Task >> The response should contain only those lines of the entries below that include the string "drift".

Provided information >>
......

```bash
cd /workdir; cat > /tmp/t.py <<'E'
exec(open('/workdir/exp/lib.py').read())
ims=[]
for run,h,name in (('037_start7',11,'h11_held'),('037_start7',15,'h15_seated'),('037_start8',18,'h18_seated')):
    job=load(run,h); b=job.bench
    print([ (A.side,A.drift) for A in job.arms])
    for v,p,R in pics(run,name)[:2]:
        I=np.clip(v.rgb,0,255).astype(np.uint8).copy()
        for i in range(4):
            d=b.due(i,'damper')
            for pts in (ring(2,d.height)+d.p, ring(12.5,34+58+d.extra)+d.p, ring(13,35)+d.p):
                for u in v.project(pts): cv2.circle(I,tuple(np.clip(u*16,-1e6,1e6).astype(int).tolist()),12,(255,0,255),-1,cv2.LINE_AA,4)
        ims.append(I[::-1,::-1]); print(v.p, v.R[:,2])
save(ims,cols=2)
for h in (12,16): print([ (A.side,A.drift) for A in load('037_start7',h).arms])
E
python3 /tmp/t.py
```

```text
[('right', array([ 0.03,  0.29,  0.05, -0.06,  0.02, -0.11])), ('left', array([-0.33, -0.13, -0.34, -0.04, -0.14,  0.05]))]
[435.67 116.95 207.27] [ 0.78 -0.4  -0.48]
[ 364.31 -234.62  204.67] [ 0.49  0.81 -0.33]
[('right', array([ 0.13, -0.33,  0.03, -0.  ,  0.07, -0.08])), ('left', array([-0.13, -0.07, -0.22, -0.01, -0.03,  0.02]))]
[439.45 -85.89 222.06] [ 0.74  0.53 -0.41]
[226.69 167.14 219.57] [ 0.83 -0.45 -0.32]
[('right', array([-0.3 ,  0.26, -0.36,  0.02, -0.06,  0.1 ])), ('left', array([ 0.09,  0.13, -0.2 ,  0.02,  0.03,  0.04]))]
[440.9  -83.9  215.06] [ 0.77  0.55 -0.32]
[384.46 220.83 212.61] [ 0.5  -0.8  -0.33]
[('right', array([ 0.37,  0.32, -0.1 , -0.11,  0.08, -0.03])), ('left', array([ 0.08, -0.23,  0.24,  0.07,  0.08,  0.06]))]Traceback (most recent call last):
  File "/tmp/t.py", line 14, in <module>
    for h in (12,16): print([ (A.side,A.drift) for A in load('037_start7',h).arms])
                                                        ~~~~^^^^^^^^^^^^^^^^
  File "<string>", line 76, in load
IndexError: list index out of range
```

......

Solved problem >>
    print([ (A.side,A.drift) for A in job.arms])
for h in (12,16): print([ (A.side,A.drift) for A in load('037_start7',h).arms])
    for h in (12,16): print([ (A.side,A.drift) for A in load('037_start7',h).arms])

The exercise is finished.